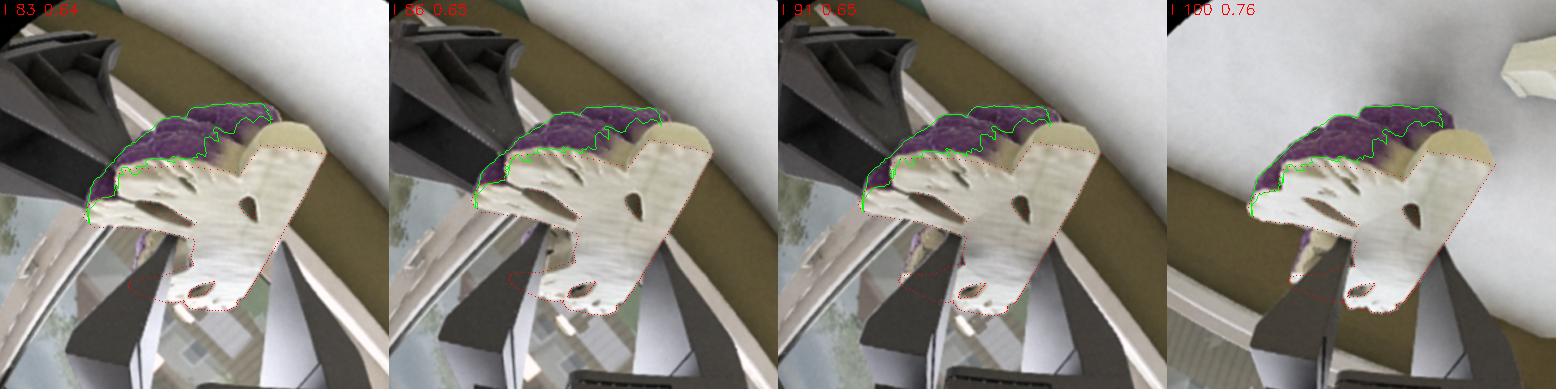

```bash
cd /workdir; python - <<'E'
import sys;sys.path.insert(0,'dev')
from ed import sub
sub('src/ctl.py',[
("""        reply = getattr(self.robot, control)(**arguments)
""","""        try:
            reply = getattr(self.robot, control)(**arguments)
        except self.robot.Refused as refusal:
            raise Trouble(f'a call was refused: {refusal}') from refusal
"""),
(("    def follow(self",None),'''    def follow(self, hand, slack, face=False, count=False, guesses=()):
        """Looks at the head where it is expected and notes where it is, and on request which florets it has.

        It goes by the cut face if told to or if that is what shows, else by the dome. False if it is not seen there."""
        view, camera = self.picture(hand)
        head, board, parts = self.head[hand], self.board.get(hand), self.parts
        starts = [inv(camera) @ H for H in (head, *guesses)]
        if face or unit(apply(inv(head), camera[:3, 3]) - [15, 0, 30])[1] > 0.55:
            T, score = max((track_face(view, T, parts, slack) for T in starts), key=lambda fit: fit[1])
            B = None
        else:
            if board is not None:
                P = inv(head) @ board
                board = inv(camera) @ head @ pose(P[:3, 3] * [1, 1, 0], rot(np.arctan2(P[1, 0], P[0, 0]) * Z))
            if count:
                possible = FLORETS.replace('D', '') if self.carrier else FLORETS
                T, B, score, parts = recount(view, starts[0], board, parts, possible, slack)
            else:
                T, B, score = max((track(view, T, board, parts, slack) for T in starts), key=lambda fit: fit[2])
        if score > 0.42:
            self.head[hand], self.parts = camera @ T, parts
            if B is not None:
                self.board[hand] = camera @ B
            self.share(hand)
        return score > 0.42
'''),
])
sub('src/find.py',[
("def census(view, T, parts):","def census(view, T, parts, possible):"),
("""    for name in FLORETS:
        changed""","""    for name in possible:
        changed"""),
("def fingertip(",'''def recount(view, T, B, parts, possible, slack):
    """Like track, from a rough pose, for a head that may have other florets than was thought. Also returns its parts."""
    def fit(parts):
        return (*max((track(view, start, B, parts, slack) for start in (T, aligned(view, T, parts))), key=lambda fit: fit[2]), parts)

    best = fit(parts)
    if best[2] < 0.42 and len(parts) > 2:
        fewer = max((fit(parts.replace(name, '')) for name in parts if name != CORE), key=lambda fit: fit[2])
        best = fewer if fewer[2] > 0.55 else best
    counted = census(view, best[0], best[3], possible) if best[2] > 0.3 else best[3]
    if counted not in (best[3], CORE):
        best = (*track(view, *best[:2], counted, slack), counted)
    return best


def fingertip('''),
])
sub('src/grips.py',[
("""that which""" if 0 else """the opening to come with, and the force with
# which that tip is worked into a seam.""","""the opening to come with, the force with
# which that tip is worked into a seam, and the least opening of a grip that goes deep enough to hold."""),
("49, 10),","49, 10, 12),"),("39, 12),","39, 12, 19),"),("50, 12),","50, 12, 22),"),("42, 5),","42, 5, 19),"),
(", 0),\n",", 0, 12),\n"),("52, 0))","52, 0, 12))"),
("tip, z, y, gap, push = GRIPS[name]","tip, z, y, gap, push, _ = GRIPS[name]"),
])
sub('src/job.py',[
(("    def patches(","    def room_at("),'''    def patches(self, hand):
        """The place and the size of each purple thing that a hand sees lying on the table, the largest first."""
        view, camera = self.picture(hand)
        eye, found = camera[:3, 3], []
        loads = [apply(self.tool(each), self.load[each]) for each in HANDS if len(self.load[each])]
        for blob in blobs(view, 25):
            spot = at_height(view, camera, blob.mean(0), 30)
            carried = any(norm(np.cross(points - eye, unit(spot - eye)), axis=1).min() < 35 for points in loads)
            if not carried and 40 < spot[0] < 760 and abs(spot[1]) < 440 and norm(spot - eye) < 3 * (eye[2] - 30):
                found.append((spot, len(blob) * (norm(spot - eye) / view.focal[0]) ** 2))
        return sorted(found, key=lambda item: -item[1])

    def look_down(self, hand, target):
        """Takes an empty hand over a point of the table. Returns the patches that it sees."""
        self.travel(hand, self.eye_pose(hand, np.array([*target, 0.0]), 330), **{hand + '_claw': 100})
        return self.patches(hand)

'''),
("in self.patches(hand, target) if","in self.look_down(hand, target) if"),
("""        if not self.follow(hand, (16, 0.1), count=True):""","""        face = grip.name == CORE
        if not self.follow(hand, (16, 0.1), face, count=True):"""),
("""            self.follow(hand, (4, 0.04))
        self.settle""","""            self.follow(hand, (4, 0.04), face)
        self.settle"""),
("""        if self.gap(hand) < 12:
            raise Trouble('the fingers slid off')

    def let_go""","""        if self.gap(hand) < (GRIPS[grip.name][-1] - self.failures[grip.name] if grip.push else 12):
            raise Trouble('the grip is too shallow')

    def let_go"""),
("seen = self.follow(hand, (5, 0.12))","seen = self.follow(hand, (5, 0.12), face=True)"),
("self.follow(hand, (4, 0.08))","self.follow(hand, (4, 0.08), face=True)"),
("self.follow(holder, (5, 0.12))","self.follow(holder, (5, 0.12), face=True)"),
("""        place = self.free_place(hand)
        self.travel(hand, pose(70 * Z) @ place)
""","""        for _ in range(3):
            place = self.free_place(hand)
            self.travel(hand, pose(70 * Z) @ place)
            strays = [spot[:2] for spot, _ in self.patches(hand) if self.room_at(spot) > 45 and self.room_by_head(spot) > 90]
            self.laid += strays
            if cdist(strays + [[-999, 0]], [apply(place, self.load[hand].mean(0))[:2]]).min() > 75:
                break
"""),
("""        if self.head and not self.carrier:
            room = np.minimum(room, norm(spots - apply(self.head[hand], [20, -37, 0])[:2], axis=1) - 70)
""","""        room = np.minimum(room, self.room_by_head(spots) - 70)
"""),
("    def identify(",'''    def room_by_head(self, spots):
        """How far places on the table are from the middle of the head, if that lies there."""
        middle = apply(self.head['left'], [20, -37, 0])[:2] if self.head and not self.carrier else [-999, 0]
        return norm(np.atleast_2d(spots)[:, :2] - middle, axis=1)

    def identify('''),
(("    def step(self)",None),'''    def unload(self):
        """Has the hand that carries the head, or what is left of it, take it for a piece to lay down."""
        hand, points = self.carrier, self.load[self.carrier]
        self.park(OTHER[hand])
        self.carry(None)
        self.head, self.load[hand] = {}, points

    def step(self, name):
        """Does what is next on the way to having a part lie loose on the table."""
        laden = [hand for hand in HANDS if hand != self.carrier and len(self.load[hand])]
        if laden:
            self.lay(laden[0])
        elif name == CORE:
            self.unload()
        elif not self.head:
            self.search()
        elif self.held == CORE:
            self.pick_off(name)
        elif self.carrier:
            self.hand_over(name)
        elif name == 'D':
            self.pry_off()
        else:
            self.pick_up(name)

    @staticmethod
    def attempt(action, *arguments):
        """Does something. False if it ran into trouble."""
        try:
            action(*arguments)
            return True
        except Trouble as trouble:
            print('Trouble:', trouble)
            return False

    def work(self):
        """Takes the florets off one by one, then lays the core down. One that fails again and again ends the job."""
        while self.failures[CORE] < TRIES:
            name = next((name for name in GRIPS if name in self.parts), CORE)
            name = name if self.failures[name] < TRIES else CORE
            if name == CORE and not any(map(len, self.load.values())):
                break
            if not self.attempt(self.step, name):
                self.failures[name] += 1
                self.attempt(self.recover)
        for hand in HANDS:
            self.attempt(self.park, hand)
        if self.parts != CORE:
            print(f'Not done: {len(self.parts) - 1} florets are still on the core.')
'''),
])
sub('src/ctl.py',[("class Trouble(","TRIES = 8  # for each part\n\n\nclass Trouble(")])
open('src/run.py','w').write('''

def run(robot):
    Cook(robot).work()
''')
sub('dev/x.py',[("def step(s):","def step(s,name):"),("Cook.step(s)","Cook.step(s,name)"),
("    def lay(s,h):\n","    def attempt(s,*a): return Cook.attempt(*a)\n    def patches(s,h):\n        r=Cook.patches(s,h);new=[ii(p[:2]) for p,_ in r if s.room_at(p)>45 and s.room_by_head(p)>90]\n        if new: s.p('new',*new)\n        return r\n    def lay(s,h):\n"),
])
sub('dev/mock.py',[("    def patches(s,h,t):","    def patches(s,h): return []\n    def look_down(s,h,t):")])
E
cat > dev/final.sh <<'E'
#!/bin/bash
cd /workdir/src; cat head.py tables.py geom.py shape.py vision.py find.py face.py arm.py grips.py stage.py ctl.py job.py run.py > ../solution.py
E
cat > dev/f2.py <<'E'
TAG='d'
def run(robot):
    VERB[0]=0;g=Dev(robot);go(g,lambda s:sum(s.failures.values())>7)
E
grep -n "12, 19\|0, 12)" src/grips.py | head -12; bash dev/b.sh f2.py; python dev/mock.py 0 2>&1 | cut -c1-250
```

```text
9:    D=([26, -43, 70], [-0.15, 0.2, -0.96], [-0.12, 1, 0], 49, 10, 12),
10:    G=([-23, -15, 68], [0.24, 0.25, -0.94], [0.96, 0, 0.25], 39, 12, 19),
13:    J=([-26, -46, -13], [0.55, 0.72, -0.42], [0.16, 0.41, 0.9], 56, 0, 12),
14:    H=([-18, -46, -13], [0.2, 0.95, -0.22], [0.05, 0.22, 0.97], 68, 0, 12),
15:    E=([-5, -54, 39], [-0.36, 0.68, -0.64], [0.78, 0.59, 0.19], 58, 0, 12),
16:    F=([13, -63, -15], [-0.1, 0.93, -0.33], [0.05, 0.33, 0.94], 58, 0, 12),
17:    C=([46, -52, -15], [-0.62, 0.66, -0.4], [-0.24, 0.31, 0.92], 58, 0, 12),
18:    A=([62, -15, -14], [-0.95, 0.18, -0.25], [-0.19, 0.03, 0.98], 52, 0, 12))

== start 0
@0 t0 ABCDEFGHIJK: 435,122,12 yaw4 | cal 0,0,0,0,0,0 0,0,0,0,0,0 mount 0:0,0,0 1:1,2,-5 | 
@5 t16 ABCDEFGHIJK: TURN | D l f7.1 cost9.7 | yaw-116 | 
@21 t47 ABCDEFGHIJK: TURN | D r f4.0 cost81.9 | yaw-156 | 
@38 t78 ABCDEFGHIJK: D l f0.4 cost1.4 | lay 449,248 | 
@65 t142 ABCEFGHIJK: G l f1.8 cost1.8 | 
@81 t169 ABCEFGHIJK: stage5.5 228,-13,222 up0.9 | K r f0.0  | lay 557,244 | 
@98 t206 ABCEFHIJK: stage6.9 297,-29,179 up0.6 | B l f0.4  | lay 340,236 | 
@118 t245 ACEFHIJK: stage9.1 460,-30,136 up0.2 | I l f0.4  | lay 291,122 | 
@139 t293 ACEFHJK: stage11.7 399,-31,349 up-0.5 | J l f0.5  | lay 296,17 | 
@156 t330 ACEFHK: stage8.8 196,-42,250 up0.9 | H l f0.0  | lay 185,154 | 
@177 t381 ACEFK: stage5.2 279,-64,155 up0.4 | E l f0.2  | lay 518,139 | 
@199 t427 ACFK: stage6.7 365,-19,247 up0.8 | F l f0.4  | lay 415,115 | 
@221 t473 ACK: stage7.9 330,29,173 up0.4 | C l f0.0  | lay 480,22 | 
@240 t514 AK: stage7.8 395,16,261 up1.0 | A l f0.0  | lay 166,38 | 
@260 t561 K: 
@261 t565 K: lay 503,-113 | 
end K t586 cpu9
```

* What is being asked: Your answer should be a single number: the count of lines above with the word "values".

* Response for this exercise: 2